Sonuçta güzelin kendine güzelim dediğinde "ukala ve kendini beğenmiş" algılandığı çirkinin ise çirkinliğini kabul ettiğinde "kendi ile barışık ve öz güvenli" olarak algılandığı bir dünyada ne yapabilirdim ki. Ben de yenildim ve bir şey yapmadım...


Cinnet ve hayatı anlama

Girdiğim tüm iş yerlerini batırdıktan, milleti işsiz bıraktıktan sonra nihayet aradığım gibi bir iş bulmuştum. 3 yıllık sancılı bir süreci atlatmış olmanın ardından gelen bir miktar nakit akışı ile kafam biraz daha rahatlamıştı. Çok yeni görüşmeye başladığım biri vardı ve ablam okulu bitirip yanıma gelmişti. Bu arada okuldan arkadaşım Ayşe ile de eve çıkıp çocukların yanından ayrılmıştım.

Her şey yolunda gibi görünse de iş yerinde maruz kaldığım baskı yüzünden psikolojim bozulmaya başlamıştı. Benim de başımda bekar, kırk yaş üstü ve kedi annesi olan bir müdür vardı. Bu tiplerin hayat amacı bellidir. Kendi hayatı o kadar sıkıcıdır ki başkalarının hayatlarını da zindana çevirmek.
O kadar baskı yapıyordu ki bana resmen saçlarım dökülmeye başladı ki normal bir kadının saçları kendi için ne kadar kıymetliyse benim için saçlarımın kıymeti bunun on katı falandır. Yani çocukluğumdan beri alametifarikam saçlarımdır. Herkes adımdan önce saçımı hatırlar. Biri benden bahsederken adımı söylese karşısındaki "a şu güzel saçlı kız mı?" der. O kadar önemli yani saçlarım.

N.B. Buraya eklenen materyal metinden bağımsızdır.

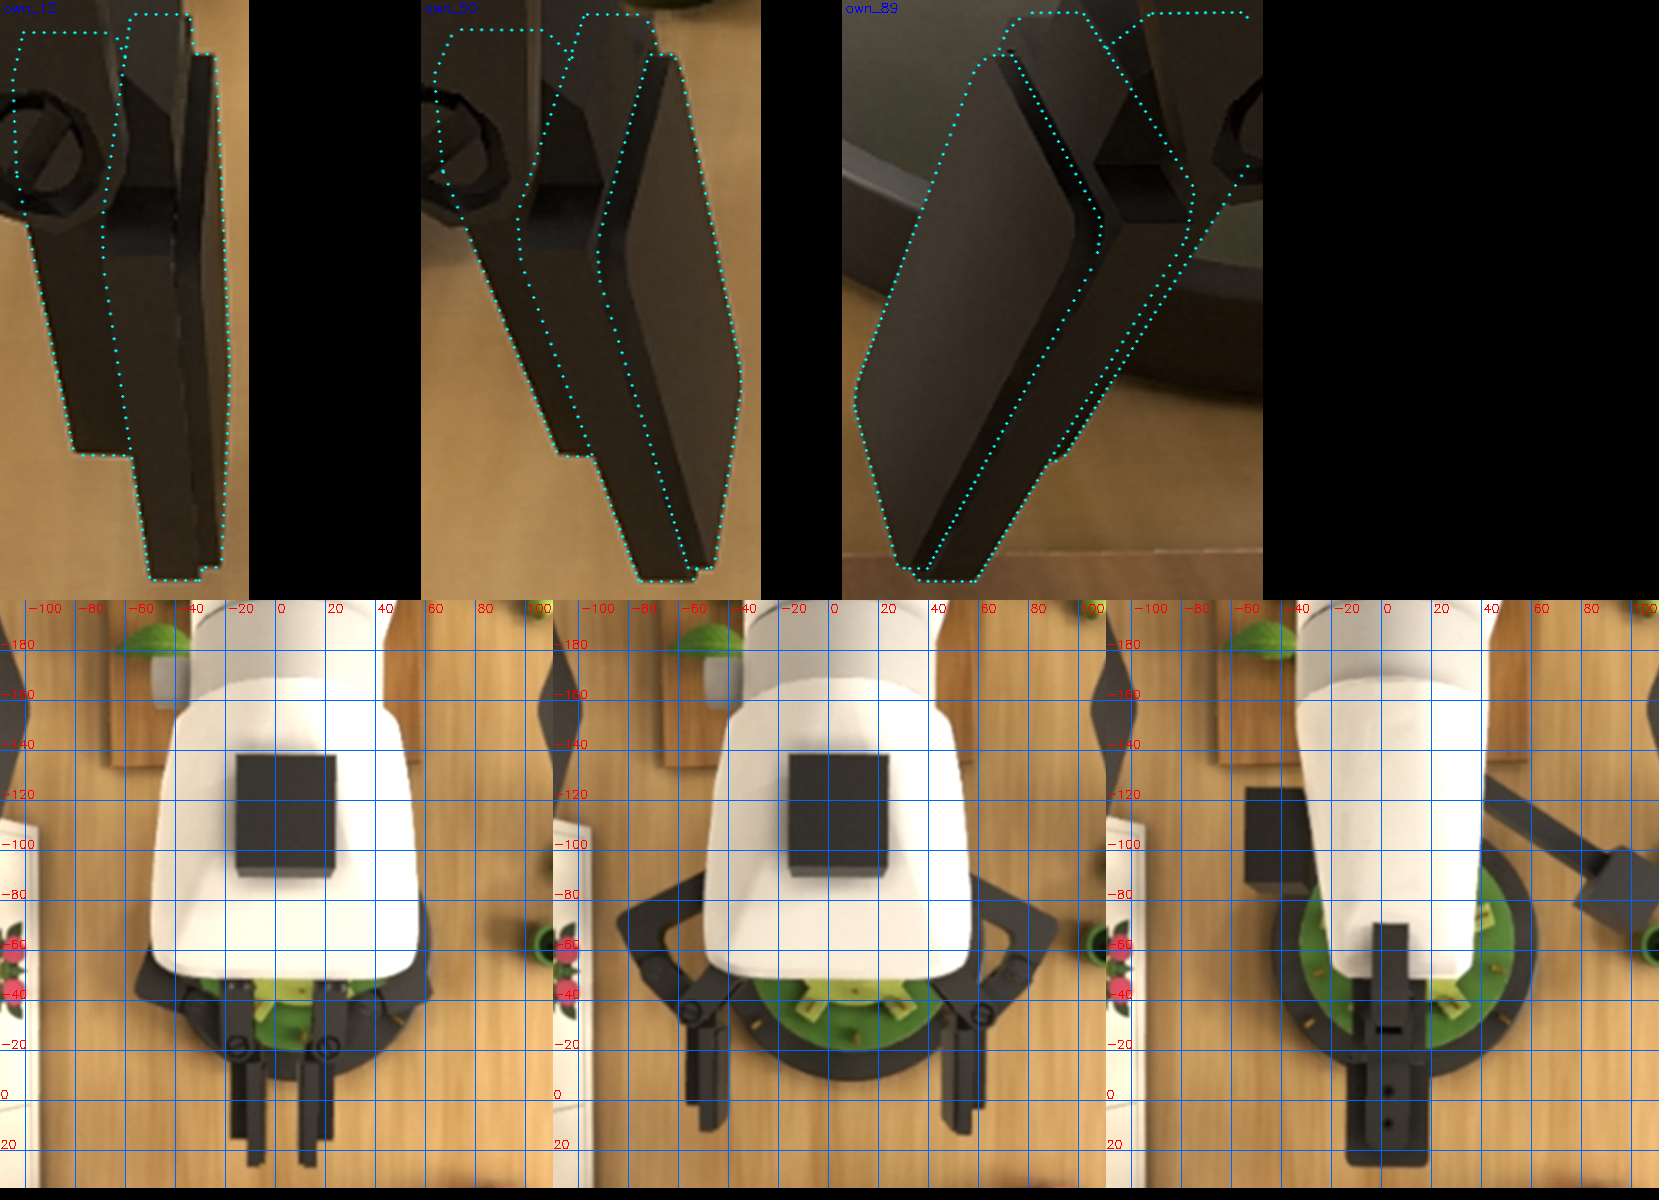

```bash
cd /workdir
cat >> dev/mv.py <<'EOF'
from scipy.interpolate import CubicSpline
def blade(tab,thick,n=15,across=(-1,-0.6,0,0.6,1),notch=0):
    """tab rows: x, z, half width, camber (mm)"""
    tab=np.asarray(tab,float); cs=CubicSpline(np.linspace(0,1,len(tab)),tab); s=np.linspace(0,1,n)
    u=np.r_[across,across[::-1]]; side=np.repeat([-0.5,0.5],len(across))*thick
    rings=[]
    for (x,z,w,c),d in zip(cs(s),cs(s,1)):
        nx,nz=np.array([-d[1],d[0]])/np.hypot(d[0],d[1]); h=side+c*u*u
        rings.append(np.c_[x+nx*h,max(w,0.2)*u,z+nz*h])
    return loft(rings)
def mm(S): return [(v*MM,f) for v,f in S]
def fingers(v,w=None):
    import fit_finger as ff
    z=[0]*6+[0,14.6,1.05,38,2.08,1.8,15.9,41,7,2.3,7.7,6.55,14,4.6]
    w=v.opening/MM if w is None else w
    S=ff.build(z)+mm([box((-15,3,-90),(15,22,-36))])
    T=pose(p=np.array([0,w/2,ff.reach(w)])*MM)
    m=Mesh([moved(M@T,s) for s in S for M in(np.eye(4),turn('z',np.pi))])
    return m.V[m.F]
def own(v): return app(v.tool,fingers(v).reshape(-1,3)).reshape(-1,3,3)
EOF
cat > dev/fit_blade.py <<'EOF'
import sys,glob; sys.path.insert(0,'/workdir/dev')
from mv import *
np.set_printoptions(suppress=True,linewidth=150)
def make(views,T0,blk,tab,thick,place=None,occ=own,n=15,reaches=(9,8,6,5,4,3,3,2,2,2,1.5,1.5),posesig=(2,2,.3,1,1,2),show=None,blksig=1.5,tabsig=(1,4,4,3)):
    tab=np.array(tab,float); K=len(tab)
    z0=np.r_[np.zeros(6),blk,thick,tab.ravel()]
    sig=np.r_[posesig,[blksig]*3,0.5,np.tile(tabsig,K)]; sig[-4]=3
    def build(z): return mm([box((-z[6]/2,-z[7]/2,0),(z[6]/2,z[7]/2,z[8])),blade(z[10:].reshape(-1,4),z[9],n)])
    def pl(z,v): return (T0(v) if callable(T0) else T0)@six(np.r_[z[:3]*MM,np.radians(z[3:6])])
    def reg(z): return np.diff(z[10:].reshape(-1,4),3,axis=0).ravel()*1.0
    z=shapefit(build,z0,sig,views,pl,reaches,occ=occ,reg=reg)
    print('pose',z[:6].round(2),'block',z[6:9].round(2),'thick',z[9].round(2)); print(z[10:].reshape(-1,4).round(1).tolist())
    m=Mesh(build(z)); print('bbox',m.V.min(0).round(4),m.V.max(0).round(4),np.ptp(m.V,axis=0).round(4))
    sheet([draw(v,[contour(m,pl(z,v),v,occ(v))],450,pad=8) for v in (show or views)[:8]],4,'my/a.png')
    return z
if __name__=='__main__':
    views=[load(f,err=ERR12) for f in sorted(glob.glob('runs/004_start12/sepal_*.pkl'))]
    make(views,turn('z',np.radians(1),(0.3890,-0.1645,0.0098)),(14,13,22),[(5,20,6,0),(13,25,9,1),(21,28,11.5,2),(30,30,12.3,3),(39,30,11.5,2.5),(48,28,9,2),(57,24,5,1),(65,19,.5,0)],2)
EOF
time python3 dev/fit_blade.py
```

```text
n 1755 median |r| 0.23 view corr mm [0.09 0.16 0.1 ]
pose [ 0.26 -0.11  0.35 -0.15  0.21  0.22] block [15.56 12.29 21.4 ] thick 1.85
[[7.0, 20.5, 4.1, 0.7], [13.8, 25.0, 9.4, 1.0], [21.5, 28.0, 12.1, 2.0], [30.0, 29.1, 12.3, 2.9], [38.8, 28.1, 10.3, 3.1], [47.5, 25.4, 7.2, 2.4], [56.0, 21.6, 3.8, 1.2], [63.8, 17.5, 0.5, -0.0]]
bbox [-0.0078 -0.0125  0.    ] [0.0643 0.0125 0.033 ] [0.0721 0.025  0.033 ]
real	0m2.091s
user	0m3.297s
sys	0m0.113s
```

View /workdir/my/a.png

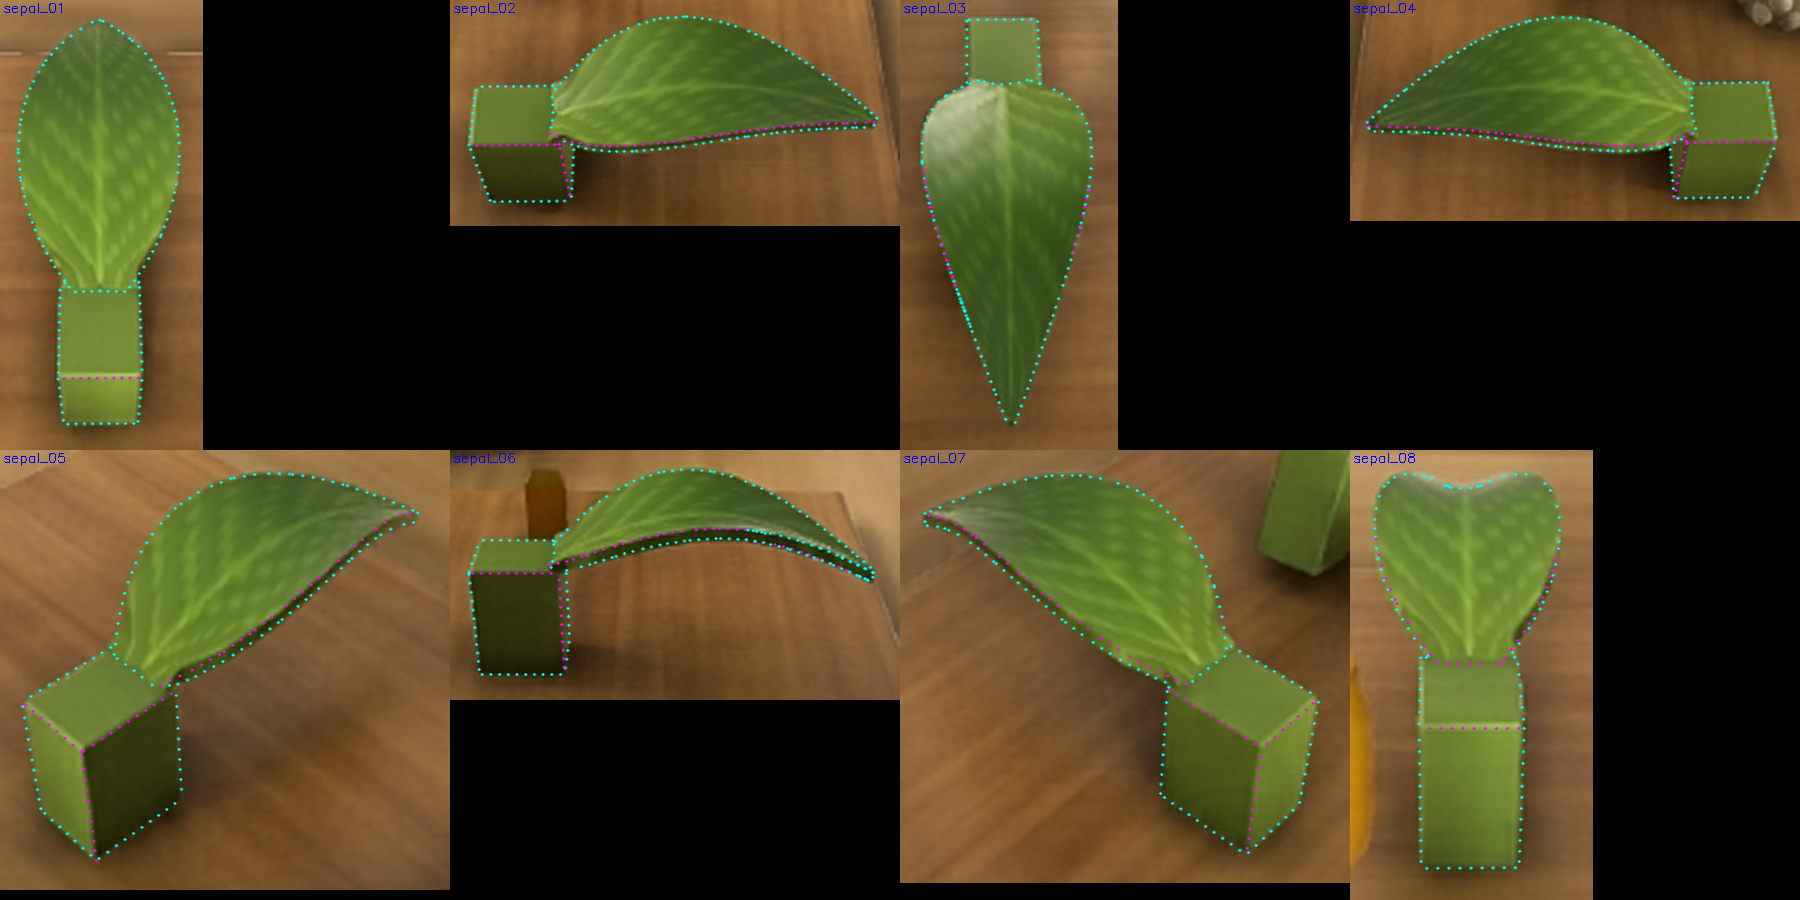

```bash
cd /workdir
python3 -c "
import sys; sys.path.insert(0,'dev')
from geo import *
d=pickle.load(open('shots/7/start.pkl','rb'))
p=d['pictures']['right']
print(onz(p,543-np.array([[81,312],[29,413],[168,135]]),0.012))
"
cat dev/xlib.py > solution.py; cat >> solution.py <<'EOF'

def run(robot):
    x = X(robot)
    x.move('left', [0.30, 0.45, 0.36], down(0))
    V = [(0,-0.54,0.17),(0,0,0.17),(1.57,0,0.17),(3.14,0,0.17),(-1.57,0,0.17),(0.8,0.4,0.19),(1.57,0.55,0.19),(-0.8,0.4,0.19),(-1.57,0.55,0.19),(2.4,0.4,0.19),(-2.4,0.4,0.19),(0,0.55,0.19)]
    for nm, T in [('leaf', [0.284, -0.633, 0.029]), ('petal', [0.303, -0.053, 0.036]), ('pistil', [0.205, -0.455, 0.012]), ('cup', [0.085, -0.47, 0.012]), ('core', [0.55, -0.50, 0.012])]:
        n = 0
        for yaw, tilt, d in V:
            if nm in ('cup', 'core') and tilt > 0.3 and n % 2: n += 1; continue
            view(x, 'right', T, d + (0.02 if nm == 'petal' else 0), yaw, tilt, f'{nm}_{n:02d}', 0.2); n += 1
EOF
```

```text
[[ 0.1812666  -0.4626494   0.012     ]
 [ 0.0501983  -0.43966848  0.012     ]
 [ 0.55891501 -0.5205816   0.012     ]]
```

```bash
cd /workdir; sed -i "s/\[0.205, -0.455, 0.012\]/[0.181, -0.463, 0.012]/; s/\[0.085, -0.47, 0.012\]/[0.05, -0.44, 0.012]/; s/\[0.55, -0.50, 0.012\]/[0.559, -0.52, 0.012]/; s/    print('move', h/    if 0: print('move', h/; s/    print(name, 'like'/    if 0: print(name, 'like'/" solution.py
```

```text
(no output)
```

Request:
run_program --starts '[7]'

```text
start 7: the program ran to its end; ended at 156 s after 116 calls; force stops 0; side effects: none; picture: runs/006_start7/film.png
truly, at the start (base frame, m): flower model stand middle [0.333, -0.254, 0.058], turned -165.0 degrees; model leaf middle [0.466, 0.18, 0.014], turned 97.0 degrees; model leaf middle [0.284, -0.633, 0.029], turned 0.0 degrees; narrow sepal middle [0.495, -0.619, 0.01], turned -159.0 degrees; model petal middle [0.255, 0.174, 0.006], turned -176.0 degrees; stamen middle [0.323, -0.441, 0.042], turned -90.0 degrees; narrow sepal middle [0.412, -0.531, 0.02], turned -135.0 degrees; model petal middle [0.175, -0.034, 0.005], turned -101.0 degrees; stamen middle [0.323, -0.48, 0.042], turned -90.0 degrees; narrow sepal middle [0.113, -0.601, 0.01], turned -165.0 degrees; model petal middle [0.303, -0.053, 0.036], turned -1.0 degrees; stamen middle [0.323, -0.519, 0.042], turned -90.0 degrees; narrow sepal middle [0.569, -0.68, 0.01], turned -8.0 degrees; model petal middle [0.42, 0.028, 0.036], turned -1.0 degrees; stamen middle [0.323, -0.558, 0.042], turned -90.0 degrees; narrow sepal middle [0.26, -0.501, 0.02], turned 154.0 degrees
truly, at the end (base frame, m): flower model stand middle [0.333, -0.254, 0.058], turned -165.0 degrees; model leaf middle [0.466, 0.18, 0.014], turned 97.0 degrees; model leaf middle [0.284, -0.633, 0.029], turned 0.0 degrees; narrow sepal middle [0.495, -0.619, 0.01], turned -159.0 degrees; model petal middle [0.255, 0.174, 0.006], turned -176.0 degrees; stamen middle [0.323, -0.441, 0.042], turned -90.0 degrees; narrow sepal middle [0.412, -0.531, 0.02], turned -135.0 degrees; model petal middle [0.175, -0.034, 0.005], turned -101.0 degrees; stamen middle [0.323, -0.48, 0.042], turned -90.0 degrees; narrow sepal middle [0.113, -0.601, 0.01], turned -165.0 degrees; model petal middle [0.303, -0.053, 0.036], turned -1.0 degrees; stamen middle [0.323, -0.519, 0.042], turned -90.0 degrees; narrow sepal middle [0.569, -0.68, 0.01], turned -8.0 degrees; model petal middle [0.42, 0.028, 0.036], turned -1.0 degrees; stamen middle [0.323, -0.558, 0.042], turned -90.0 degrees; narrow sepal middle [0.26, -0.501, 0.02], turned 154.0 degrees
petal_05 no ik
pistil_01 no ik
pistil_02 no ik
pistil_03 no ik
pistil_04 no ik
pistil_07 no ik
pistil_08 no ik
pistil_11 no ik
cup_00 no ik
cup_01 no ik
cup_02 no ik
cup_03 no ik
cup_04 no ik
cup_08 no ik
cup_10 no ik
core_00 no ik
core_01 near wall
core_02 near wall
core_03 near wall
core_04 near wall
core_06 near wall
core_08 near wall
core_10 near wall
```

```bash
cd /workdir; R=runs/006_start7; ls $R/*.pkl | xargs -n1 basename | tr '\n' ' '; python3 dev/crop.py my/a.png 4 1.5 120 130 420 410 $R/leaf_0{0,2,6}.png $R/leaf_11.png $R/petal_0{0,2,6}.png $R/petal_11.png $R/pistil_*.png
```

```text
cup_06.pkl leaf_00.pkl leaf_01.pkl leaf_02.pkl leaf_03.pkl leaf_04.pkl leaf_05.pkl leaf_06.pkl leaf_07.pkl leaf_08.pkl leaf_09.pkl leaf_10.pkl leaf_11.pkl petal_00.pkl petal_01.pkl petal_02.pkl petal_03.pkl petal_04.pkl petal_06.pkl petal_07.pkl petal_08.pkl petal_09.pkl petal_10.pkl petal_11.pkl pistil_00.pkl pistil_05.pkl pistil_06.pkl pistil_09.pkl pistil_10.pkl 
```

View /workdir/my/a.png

Saçlarım dökülünce uçlardan kestireyim dedim biraz toparlansın. Hem dedim belki psikolojim de toparlanır. Ev arkadaşım Ayşe ben ve ablam saçımı kestirmeye gittik. Kuaförleri bilirsiniz, 2 cm der 5cm keserler. İstemediğin modelleri kesmek için ısrar ederler. Yani anlamıyorum ki saç benim keyif benim. Kestirmiyorum. Sen ısrar ettin diye saçımı küt kestirecek halim yok. Yok ama çok yıpranmış, yok değişiklik iyidir bıdı bıdı konuşuyor yine. Dedim sadece uçlarından kes. Kızları da görevlendirdim. İyice bakın çok keserse ses edin diye. Hep gittiğim kuaför ama saç söz konusu olunca babama bile güvenmem.
Neyse kesiyor bu saçı, "bitmedi mi" diyorum "yok kat vericem" falan diye oyalıyor. Kızlara göz işareti yapıyorum. "Bir şey yok her şey yolunda" diyorlar. Abi bir kalktım koltuktan, saçımın arkasında upuzun bir kuyruk yanlar omzumda, saçımı mahvetmiş. Ya hani böyle haberlerde diyorlar ya cinnet geçirdi ve komşusunu öldürdü falan. Yemin ederim gözlerim karardı. Bir çığlık atmışım bağırıyorum kuaföre. "Sen kimsin lan, kimsin hadsiz. Mahfedicem seni, süründürücem mahkemelerde" diye çığlık çığlığa ağlıyorum. Yanımda saçımı kestirmeye hazırlanan biri oturuyordu kadın kalktı gitti. Tabii durur mu karşısında ibretlik manzara var. Kızlar iki kolumdan tutup beni çıkardılar dışarı. Hava soğuk çöktüm yere ağlıyorum.
Ya 4 yıllık sevgilim terk etti, aldattı, saçım kesildiğinde çektiğim acıyı o zaman bile çekmedim. Yerle yeksan oldum resmen.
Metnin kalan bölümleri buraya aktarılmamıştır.